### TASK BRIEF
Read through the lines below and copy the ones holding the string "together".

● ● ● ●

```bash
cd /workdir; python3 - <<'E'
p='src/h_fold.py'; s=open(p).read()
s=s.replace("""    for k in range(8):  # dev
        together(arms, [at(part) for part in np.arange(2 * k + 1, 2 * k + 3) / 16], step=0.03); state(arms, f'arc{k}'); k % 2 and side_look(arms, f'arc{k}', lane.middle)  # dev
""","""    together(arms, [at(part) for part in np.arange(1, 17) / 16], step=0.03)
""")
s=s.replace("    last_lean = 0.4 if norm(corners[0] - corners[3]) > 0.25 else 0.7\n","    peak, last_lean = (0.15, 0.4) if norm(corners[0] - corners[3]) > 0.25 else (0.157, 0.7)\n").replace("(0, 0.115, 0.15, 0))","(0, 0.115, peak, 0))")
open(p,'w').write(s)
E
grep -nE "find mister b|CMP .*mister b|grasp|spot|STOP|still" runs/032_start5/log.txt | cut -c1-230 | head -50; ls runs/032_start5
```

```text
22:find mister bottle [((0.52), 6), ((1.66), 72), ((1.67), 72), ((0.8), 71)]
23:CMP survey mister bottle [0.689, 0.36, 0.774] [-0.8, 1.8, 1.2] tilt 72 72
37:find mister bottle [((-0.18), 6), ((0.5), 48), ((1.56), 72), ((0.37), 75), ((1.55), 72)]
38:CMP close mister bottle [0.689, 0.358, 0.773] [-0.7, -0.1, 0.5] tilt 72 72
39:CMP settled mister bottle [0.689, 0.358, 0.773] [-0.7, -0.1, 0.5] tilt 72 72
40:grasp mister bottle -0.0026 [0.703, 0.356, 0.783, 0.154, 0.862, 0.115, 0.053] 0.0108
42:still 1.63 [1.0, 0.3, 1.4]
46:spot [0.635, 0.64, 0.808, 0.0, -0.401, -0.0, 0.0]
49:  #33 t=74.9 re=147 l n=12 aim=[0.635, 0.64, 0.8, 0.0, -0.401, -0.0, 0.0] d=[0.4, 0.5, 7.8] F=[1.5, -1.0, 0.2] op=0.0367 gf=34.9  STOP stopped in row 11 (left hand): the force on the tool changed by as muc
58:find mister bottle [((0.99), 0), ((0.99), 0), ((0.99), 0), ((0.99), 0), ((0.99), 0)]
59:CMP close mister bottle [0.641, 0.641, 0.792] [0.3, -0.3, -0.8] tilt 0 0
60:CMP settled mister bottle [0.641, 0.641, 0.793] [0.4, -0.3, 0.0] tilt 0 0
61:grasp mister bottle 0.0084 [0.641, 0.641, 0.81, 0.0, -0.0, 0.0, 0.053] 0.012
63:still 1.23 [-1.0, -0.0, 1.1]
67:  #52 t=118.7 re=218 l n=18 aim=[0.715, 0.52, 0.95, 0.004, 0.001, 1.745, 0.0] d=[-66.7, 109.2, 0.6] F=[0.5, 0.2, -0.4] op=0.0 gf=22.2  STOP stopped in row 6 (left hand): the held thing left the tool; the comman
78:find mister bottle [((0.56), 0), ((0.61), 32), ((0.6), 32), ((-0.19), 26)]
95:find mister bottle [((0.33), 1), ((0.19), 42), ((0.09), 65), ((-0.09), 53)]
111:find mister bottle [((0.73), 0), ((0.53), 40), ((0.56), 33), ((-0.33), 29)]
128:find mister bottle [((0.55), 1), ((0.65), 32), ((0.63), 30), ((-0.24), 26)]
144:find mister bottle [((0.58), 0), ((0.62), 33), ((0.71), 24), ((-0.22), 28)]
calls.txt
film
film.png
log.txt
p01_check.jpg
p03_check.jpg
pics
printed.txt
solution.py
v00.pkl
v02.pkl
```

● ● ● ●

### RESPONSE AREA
        together(arms, [at(part) for part in np.arange(2 * k + 1, 2 * k + 3) / 16], step=0.03); state(arms, f'arc{k}'); k % 2 and side_look(arms, f'arc{k}', lane.middle)  # dev
""","""    together(arms, [at(part) for part in np.arange(1, 17) / 16], step=0.03)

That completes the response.